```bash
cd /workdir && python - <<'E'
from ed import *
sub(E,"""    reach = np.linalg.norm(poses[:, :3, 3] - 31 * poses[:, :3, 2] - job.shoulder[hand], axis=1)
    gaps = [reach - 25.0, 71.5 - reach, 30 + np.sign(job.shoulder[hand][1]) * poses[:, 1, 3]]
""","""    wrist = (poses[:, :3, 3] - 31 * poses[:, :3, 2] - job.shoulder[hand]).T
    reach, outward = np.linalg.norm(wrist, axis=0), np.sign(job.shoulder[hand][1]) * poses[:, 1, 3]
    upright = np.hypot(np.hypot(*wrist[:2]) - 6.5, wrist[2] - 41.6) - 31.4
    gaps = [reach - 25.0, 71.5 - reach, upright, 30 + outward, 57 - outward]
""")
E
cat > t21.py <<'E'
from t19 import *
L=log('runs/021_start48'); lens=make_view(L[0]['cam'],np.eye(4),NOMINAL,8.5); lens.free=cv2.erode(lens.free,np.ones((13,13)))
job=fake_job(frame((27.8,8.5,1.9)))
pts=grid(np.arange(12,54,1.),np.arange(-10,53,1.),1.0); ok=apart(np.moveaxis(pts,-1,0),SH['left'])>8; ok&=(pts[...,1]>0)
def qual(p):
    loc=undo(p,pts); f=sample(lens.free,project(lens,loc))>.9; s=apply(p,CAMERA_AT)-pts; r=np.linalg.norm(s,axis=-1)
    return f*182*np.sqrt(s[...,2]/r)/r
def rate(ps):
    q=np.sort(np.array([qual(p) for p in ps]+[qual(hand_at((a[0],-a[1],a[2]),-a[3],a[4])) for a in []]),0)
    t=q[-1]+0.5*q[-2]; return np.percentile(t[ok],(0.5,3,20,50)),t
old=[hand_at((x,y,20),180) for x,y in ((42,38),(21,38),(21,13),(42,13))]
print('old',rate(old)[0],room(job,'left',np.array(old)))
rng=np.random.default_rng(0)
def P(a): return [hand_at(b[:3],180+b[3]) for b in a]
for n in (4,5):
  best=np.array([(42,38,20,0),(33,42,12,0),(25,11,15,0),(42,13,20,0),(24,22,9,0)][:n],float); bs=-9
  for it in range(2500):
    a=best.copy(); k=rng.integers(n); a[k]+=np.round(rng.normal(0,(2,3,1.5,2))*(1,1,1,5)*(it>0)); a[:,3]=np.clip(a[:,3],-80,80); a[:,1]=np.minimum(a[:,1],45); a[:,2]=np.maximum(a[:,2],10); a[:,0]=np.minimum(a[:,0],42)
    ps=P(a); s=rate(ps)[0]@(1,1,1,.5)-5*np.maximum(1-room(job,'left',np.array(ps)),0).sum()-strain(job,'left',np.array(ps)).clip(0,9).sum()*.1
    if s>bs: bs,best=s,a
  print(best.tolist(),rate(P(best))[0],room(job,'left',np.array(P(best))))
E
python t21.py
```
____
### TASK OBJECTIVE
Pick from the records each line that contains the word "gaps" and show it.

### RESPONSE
    gaps = [reach - 25.0, 71.5 - reach, 30 + np.sign(job.shoulder[hand][1]) * poses[:, 1, 3]]
    gaps = [reach - 25.0, 71.5 - reach, upright, 30 + outward, 57 - outward]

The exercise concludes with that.